Some Organisations Seek For Banks Support

The proposal for banks to lower 50 percent of loan interest, loosen the conditions for granting credits of the Hochiminh City Real Estate Association (HoREA) made many leaders of commercial banks mentally concerned, even feeling helpless.

In the petition just submitted to the prime minister, HoREA said that the economy was still in a wartime situation, so if banks still applied lending conditions like the Law on Credit Institutions, it would be very difficult for both banks and businesses.

Therefore, the Association said that it was necessary to set a specific credit standard, specifically applied for 2020, such as the 30 percent to 50 percent interest rate reduction; reducing 50 percent of loan security value; loosening credit lines with borrowers.

The story of banks businesses that had been peaceful in recent years had suddenly become hot again when many companies, not only in real estate, simultaneously called for difficulties in accessing capital, demanding lower interest rates.

However, it was different from the previous period that when the lending interest rate soared to 20 percent to 30%, and many sympathetic views were tilted toward businesses, then, the story of approaching capital and lowering interest rates was viewed in a multidimensional way because of many lessons.

In the period before 2010, real estate credit increased sharply, sometimes up to 40%. The ease of the banking industry with securities and real estate was the reason for the real estate market collapse and billions of dollars of bad debt that had so far been resolved. If the credit standard were lowered, the economy would be in the risk of falling back into the footsteps.

However, what made banks most concerned was that the capital that supported businesses was completely commercial credit, not from the budget. Banks must mobilise capital from individuals for businesses to borrow. The interest that had to be paid to the depositors could not be delayed and could not be reduced. Banks also could not lower deposit rates as deposits to the system were declining. Keeping deposit interest rates unchanged but reducing interest rates by 50 percent meant that loan interest was not enough for capital mobilisation. Thus, where could the bank find sources to cover losses?

Not to mention, the proposals of HoREA exceeded the authority of SBV, even the jurisdiction of the government. Lending standards, which required amending a series of related laws, would need to be passed by the National Assembly. Without changing the law, certainly, no banks would dare to break the lending barrier. The criminal verdicts involving bank officials for lending improperly, causing bad debts, loss of capital the bank, were valuable lessons. Therefore, the most profound experience that banks drew after many crises was to ensure operational safety.
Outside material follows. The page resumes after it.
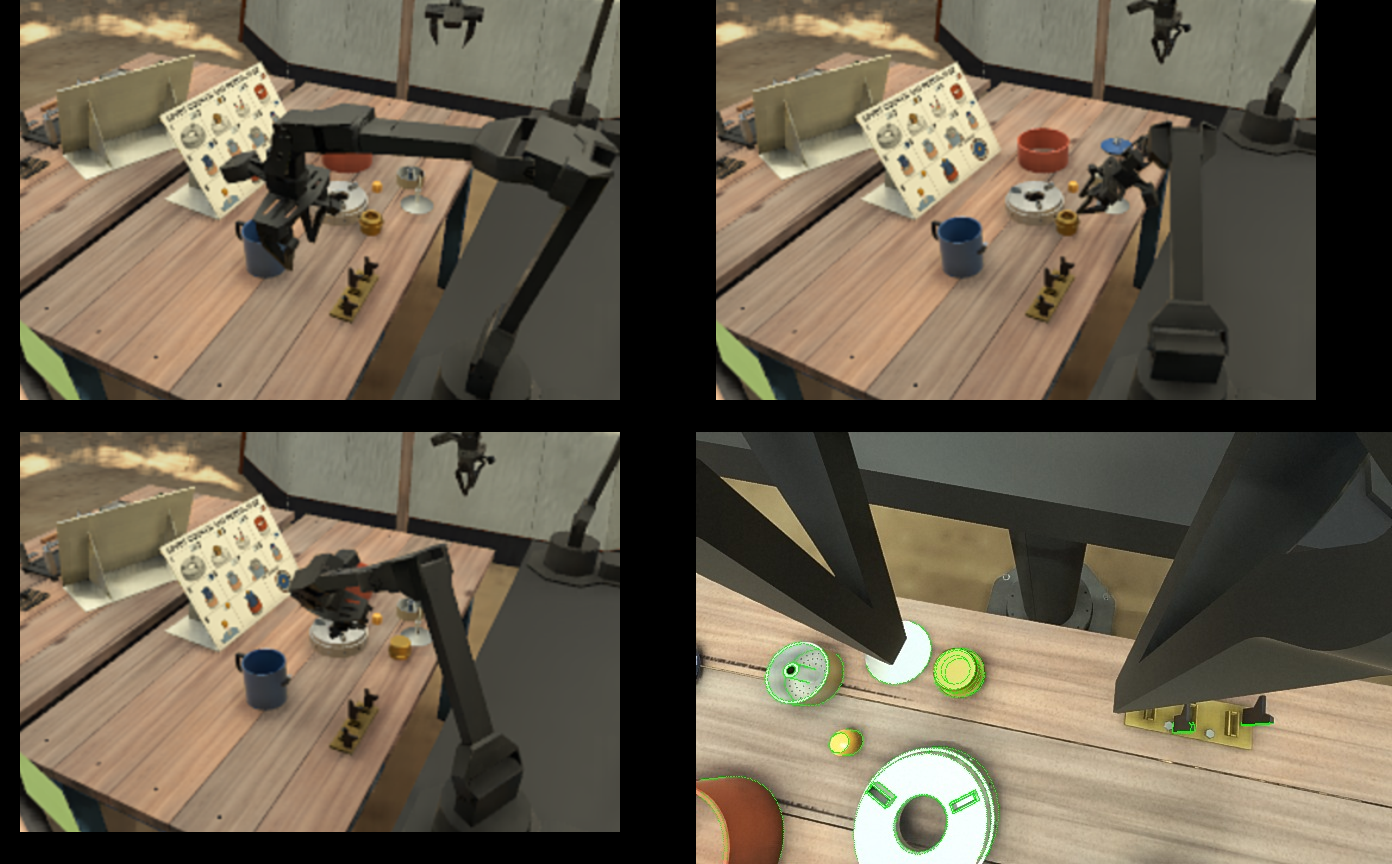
In a recent statement, the Governor of SBV thoroughly asked banks to support maximumly customers who were affected by the disease, but not to lower credit standards, not to loosen lending conditions. This was a factor in creating a healthy and long-term foundation for the banking system and also a premiss to ensure macroeconomic stability for the whole economy. Because lowering credit standards, even only in one year, could cause bad debt to explode quickly and the economy had to take decades to handle. In fact, the bad debt ratio in Q1/2020 increased rapidly, forcing banks to increase by 50 percent to 70 percent of the provision.

Obviously, lowering credit standards was an impossible proposal; interest rates were currently not the biggest barrier of businesses. However, HoREA’s proposal, as well as the reply of many enterprises over the past time about difficulties in accessing the 300 trillion dong support package, also showed that the enterprises’ resilience was weakening, and policies to support businesses needed to be deployed faster.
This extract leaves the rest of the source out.